Потом, уже в Киеве, новым замполитом стал генерал Рубочкин, с которым Рязанов сработался. О военных делах Рубочкина очень тепло писал А. Д. Якименко, видимо, его друг, называвший его в своей книге Сашей. Мама дружила с семьей Рубочкина, с Надеждой Григорьевной, женой Александра Васильевича, и после смерти отца. Жили мы недалеко, ходили в гости друг к другу. Я помню, – мне было лет шесть, – как меня поразили несложные фокусы с магнитом, которые мне показывал Валера Рубочкин, сын Александра Васильевича. Потом Рубочкина перевели служить в Монино, где он и умер. Внук Рубочкина, Александр Сладков, сын его дочери Галины, ее я запомнил юной красавицей, стал сейчас известным военным корреспондентом на РТР.
Когда в 1944 году Александр Покрышкин, уже знаменитый летчик, получил третью звезду Героя, командир корпуса Утин сказал: «Ну, теперь держись, Александр Иванович. Твои три звезды — это терновый венец для тебя и даже твоих детей и внуков. Ты же знаешь, как у нас «любят» героев…". Эти слова, по признанию близких Покрышкина, оказались для семьи пророческими. С одной стороны, было уважение, почет, признание таланта. С другой, штабные герои войны всячески строили козни и интриги вокруг его неординарной личности. Но он всегда был выше этой мышиной возни, стойко сносил удары судьбы. И в минуты невзгод его семья – жена, дети – были той гаванью, где он находил покой и умиротворение [2]. Похоже складывалась жизнь и у Рязанова.

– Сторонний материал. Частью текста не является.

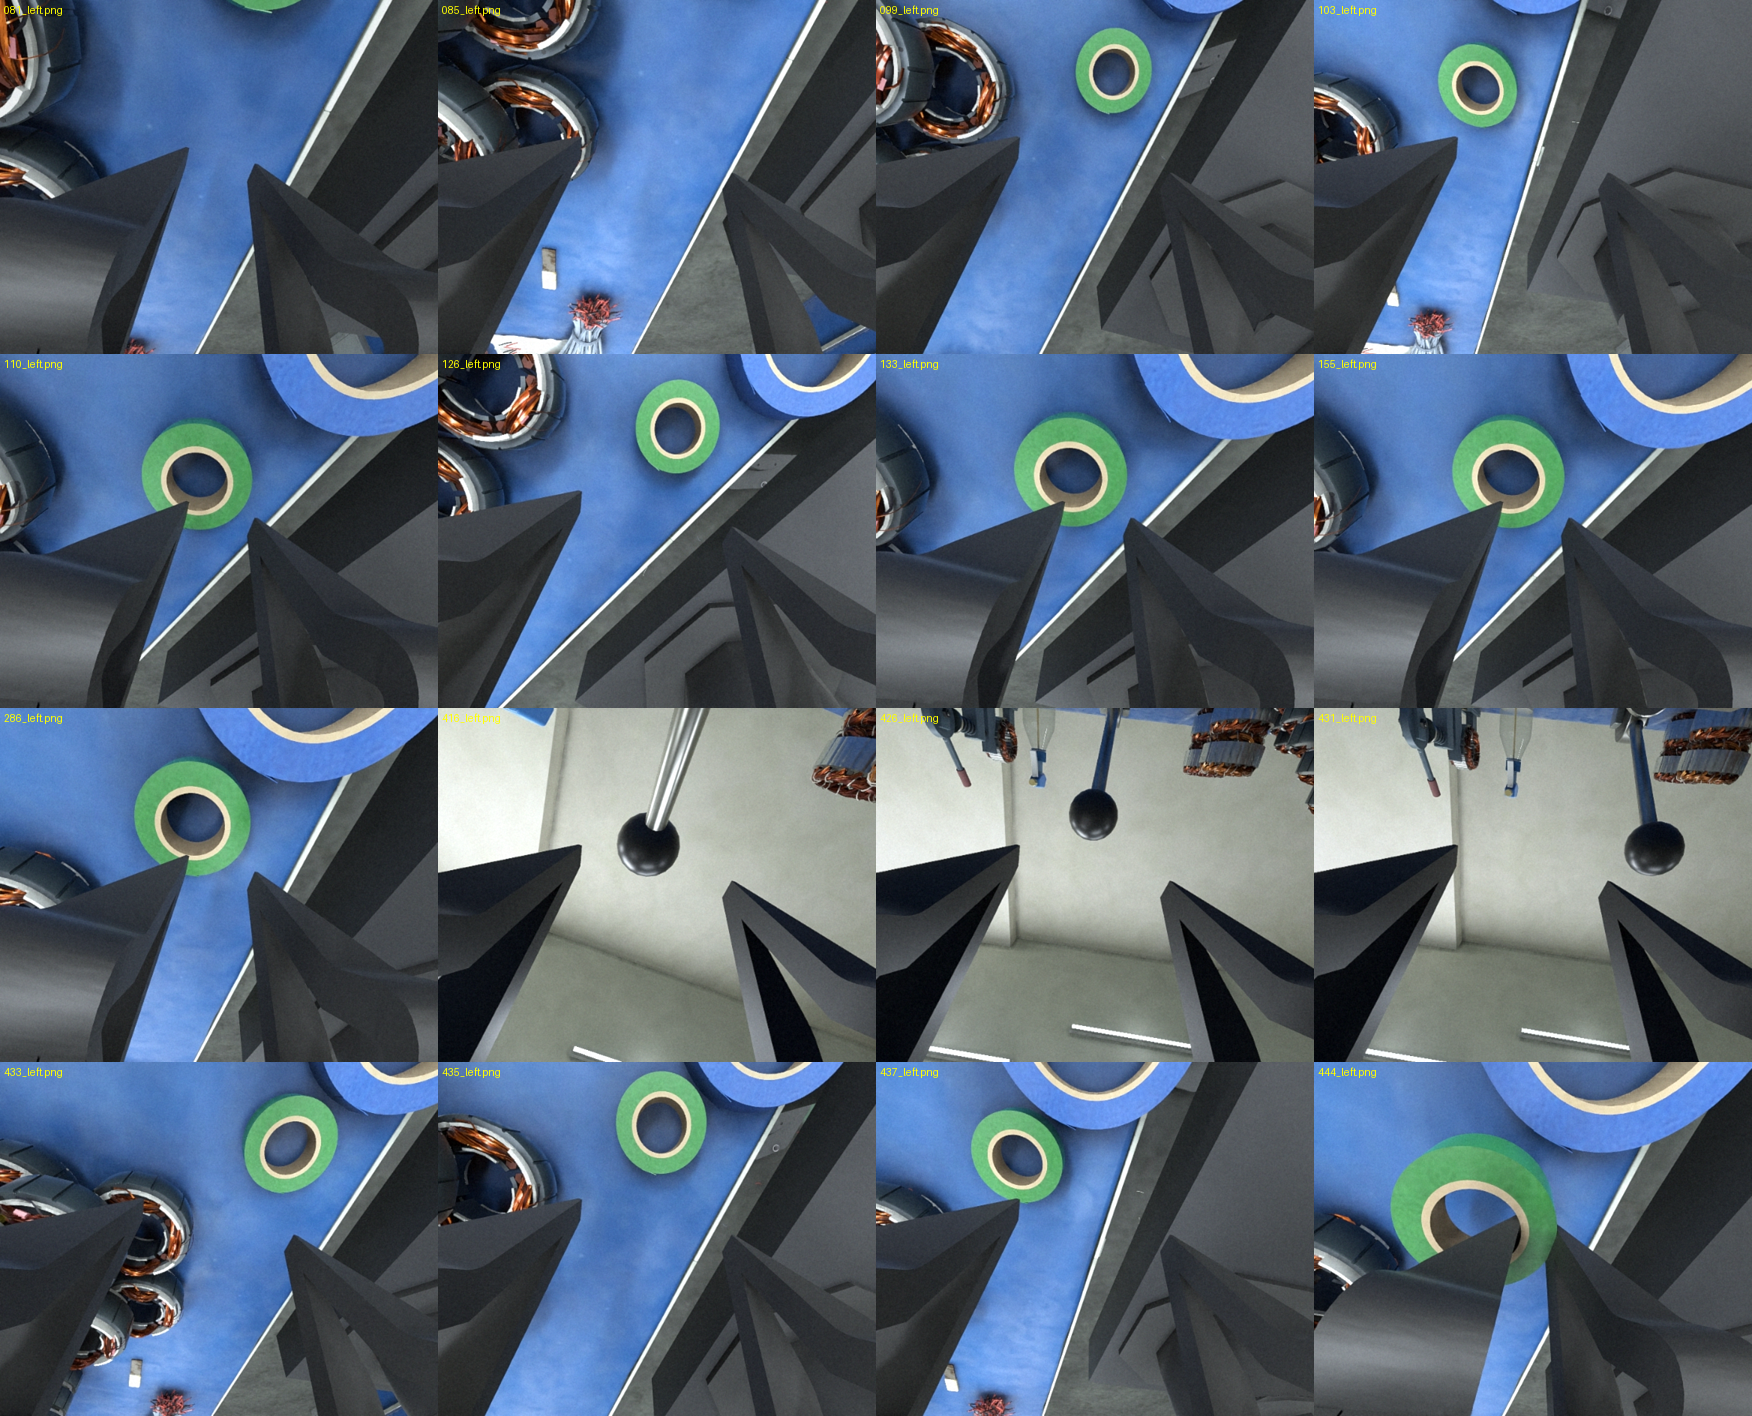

Мир несовершенен и несправедлив. Василий Георгиевич вместо того, чтобы решать философские, геополитические, социальные проблемы, рвал свое и без того нездоровое надорванное сердце в пустых, изнуряющих, выжигающих душу конфликтах с любителями таких бесплодных сатанинских затей. Есть род людей ни на что больше не годных, – только на такого рода свары, в которых они цветут, дышат этим отравленным воздухом, как кислородом, черпая в нем силы. Надо было Василию Георгиевичу бросить все, комиссоваться и, как Юмашев, например, поселиться в той же Алупке, размышлять у моря над вечными вопросами, писать мемуары. И дожил бы, гляди, лет до 70—80. Но не отпустили бы. Попасть в обойму очень сложно. Выйти же еще сложнее. Хотя, видимо, такую попытку в 47-м он делал. Но не сложилось. Да и характер у него был не созерцательный. Противоречие в том, что от круговерти дел устаешь действительно смертельно, а вырваться – умрешь от безделья.